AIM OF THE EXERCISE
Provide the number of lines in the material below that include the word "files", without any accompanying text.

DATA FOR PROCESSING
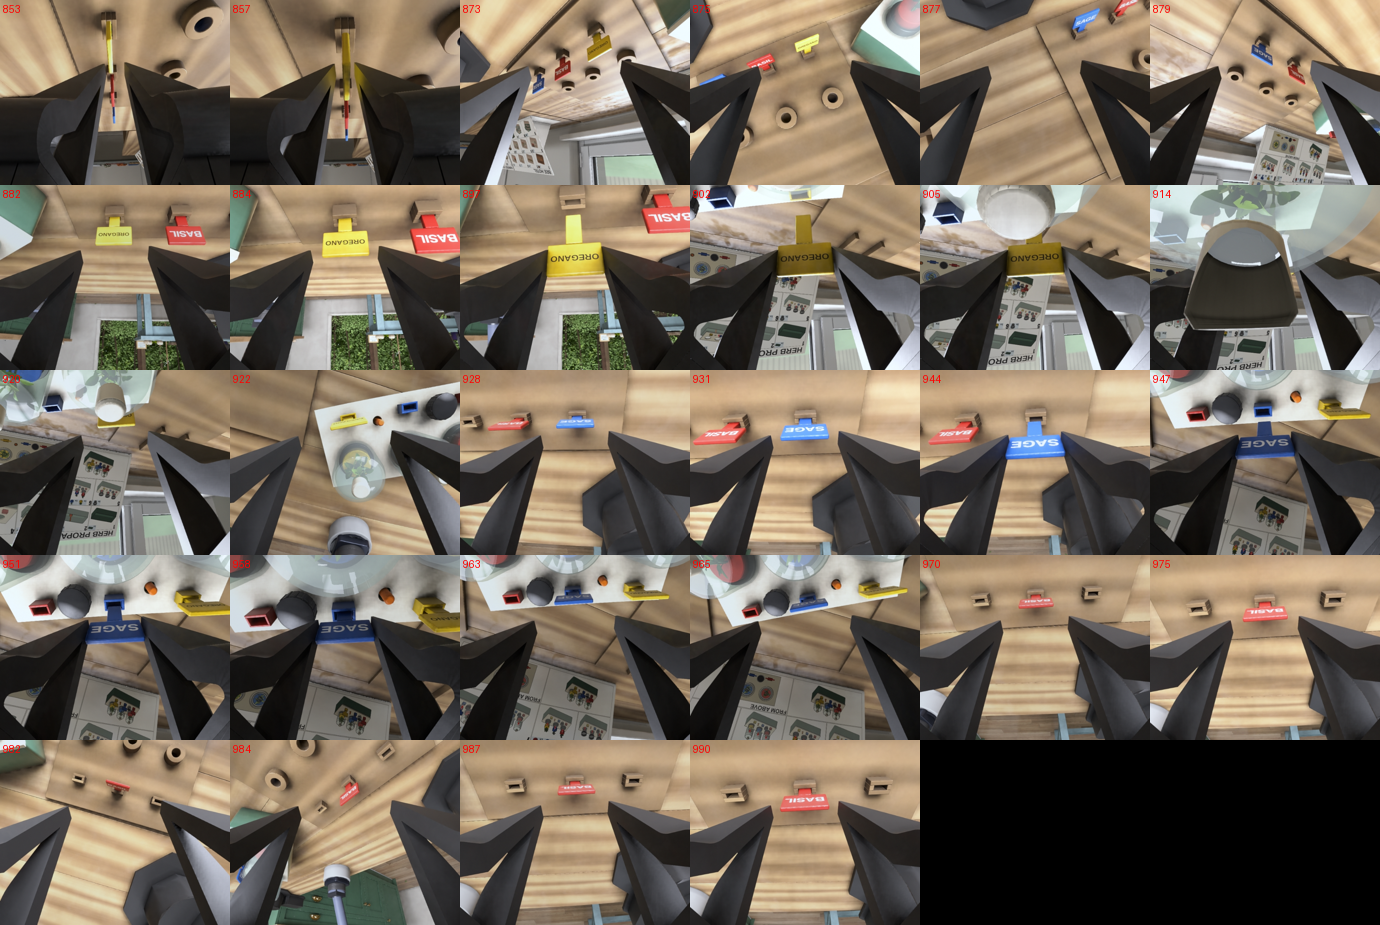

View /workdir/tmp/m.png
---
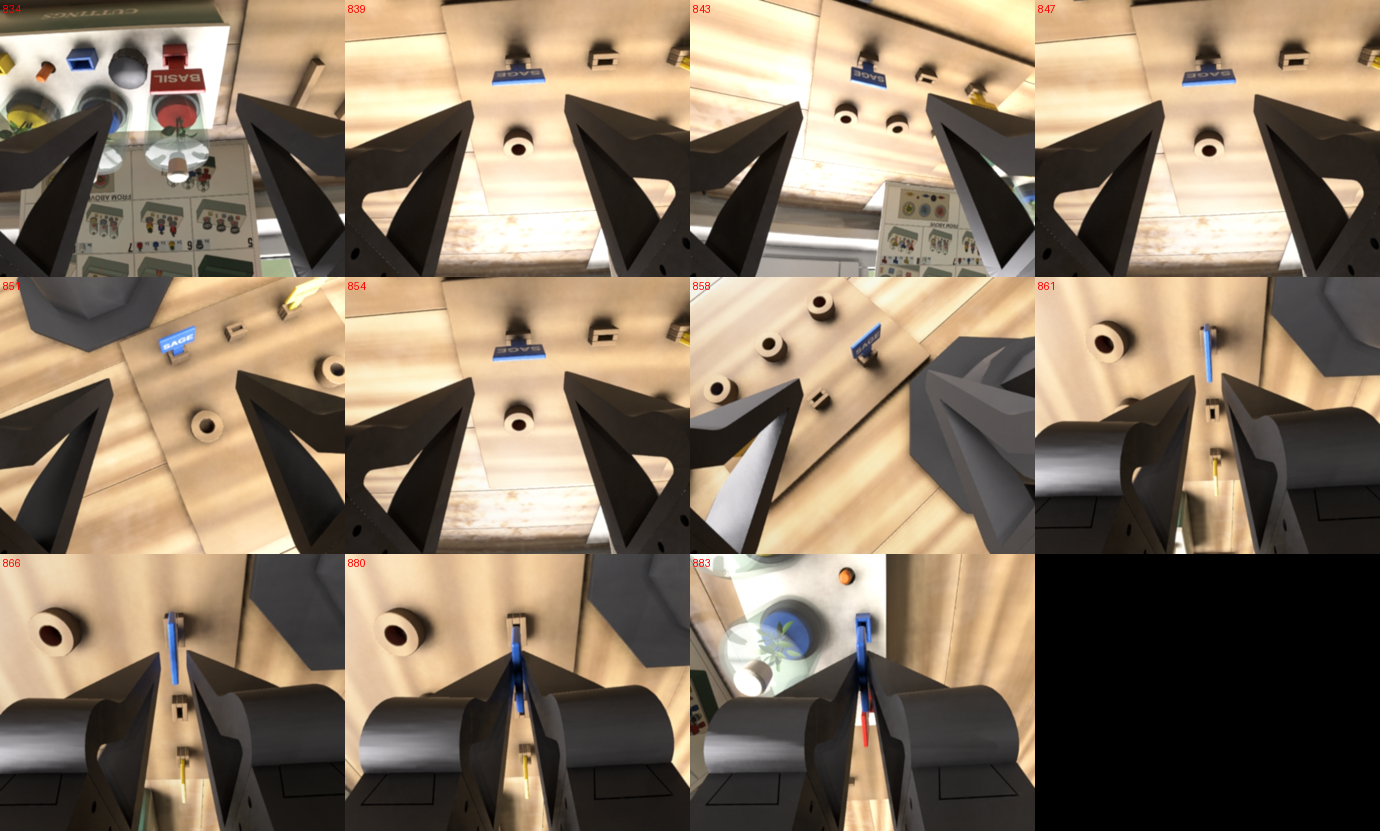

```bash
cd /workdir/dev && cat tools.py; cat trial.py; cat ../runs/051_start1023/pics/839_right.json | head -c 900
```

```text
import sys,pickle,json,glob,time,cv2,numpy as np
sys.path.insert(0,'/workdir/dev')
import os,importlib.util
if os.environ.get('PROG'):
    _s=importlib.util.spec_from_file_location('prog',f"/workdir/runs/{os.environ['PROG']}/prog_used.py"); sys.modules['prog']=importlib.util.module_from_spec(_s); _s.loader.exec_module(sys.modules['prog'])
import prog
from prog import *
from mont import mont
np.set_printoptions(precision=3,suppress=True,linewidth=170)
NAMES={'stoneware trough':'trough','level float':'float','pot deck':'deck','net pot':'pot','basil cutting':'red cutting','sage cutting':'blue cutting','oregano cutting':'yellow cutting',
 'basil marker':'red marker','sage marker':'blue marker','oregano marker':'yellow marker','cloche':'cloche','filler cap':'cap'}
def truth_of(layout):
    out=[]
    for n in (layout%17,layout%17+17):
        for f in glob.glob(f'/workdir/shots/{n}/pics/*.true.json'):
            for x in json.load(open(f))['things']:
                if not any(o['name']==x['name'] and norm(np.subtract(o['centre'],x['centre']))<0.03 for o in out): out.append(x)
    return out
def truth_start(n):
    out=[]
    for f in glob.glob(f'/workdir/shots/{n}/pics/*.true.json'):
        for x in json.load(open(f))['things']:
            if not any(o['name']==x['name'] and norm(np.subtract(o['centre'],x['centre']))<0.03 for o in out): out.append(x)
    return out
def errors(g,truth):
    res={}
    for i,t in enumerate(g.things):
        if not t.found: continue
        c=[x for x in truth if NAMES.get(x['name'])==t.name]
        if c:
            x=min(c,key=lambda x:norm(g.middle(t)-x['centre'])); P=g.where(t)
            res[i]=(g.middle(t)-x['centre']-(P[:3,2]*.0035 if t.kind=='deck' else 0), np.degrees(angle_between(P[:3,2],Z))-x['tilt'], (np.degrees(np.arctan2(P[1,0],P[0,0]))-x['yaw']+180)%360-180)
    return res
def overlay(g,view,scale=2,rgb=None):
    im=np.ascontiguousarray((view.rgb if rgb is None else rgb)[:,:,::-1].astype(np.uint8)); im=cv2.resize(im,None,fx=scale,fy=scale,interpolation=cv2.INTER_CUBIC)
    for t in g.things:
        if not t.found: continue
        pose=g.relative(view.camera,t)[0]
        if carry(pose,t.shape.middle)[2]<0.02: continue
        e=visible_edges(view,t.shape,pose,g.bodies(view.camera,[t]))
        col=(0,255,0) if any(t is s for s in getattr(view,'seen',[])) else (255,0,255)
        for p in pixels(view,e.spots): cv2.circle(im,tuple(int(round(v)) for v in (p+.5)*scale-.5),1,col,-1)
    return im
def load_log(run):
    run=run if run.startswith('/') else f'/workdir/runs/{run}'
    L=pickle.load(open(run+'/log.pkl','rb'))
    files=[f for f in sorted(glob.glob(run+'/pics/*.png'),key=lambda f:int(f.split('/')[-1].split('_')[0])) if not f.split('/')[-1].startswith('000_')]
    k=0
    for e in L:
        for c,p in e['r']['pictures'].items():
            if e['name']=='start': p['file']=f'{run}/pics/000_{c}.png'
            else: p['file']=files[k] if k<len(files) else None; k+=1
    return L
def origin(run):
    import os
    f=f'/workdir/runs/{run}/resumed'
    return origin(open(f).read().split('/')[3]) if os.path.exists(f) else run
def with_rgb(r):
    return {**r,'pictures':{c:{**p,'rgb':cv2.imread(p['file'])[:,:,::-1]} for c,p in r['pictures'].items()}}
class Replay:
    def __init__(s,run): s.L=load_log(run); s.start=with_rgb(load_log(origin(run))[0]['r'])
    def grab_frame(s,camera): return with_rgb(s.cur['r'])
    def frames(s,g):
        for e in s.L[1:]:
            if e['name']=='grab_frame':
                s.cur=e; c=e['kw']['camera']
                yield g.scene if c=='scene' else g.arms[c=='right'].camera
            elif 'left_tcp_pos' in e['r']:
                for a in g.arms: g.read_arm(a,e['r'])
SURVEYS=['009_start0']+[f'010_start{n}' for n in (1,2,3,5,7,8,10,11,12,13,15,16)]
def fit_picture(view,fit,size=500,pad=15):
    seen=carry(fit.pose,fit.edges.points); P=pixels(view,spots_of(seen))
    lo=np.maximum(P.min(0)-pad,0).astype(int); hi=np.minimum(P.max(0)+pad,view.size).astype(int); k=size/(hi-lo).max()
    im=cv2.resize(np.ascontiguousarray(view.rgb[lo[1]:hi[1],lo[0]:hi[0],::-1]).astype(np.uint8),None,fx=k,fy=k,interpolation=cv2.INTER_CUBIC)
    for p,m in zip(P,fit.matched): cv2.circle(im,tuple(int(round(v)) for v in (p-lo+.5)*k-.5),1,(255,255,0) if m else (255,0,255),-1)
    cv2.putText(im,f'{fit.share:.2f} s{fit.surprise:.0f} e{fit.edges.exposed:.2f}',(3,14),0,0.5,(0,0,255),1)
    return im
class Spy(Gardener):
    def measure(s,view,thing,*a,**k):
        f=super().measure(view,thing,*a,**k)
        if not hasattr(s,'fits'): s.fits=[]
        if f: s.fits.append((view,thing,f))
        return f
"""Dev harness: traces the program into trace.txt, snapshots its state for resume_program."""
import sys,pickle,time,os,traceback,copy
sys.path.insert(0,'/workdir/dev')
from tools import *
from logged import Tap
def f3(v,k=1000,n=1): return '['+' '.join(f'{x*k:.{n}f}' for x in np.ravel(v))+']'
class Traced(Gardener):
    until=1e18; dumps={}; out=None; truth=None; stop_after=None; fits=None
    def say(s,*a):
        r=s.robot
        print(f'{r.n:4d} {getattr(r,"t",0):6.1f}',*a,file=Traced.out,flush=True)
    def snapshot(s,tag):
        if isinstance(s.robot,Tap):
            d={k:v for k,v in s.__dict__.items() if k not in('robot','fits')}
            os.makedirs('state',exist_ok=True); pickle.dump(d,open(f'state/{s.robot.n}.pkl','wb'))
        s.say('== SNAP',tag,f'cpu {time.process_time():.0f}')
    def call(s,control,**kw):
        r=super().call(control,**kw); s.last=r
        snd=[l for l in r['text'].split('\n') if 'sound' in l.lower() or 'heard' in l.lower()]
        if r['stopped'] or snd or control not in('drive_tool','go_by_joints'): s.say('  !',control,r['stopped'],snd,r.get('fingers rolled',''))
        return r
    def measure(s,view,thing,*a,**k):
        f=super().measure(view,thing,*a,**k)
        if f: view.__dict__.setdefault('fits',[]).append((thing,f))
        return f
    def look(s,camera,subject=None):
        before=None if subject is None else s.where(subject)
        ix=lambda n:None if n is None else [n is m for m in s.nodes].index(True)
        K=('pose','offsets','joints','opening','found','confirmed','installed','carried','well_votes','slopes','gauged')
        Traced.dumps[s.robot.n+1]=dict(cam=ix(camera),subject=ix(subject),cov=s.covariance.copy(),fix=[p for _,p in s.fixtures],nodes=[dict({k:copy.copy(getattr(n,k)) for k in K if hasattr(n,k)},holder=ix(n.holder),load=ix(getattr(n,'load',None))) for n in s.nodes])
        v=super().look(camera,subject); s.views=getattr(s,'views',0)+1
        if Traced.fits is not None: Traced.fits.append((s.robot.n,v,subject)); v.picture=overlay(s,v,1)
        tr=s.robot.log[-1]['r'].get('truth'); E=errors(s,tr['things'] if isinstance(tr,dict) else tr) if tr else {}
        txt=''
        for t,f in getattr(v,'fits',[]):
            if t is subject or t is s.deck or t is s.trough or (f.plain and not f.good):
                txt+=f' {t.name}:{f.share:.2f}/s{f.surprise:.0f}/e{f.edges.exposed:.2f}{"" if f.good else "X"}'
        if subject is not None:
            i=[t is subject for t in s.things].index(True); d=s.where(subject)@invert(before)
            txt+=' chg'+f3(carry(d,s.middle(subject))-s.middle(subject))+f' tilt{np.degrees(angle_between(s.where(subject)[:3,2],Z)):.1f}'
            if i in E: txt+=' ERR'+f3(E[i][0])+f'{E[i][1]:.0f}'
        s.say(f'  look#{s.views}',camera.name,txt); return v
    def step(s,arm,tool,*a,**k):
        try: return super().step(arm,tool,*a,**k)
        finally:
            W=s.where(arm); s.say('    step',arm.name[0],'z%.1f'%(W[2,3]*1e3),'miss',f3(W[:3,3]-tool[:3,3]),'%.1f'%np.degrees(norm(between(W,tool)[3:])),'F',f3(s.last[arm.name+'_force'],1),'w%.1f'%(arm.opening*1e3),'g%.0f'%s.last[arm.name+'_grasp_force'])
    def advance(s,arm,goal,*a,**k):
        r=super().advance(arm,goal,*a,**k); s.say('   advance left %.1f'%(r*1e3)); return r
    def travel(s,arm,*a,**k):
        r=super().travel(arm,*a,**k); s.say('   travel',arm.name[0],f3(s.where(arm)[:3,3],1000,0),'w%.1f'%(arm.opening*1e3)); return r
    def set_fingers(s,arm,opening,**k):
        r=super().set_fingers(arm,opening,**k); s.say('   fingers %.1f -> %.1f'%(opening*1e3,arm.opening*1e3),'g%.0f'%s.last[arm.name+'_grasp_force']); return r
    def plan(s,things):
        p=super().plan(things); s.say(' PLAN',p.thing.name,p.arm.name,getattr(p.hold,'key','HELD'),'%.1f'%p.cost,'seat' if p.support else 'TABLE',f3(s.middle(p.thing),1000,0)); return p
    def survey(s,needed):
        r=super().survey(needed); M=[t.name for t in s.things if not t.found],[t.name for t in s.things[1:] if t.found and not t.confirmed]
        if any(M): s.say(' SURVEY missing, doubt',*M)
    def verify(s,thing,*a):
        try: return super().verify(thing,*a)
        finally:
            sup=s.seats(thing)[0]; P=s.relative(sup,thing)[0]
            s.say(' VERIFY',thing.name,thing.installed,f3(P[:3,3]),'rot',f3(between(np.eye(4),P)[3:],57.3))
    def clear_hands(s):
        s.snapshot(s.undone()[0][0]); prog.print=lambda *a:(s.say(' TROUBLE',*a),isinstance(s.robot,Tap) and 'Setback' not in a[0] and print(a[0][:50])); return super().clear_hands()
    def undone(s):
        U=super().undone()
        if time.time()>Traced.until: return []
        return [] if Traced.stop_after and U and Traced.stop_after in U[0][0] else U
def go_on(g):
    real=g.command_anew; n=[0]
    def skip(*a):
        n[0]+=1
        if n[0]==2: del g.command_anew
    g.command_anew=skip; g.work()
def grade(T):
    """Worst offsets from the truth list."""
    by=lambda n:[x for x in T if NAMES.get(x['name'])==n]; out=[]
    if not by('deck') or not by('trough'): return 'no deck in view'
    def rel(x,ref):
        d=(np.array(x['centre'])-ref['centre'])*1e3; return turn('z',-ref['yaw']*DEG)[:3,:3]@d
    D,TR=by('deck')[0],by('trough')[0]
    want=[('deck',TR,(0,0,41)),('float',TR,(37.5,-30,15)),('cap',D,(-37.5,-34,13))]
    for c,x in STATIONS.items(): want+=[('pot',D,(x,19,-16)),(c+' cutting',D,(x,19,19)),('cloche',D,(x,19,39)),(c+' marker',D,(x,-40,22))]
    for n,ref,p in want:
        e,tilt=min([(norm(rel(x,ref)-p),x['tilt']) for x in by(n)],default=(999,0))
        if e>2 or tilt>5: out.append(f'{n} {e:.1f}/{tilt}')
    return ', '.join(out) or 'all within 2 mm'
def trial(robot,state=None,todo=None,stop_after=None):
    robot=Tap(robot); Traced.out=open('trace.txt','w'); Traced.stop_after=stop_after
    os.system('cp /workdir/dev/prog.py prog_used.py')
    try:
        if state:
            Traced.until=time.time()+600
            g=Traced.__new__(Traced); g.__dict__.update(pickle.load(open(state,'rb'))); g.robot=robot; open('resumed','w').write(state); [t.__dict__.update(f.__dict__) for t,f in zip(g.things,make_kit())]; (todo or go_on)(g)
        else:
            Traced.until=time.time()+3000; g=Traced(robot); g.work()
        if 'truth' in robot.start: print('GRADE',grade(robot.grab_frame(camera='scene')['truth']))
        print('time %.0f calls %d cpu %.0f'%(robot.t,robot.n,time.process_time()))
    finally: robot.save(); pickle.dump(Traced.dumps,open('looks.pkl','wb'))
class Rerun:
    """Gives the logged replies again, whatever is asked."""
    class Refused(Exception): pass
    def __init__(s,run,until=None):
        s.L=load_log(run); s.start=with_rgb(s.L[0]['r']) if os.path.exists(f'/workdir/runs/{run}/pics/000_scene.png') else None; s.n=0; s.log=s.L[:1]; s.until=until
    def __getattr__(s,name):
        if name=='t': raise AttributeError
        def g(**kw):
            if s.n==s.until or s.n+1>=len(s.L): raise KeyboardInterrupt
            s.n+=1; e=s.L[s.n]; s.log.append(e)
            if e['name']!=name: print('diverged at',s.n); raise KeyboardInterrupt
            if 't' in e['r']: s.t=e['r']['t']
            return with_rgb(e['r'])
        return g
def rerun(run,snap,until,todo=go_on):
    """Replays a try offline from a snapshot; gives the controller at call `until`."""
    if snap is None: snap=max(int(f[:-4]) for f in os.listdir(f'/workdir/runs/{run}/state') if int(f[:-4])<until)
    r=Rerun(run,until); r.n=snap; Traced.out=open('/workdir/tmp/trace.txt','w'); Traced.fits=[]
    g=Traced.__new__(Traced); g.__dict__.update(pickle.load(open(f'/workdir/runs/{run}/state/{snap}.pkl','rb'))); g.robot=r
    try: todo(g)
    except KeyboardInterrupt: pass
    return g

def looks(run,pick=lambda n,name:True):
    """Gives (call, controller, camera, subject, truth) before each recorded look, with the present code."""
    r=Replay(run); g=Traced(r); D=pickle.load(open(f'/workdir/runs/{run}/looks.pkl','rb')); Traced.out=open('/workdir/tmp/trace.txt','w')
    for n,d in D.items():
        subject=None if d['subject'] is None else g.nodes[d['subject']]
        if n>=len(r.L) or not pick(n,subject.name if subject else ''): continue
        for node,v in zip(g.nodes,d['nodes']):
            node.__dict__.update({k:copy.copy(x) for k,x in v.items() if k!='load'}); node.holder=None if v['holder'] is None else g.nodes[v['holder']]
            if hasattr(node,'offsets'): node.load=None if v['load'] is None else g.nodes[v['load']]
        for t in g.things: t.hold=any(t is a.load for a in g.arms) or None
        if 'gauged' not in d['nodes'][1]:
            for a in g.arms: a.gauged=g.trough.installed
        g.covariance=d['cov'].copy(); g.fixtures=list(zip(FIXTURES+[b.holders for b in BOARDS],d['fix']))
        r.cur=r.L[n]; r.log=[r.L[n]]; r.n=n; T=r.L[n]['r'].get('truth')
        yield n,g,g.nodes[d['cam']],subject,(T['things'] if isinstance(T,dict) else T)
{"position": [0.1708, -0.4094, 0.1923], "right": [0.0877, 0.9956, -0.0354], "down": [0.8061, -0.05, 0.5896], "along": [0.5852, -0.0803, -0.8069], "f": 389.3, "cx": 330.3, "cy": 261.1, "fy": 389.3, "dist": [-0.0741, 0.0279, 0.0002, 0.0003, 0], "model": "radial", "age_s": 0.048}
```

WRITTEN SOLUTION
2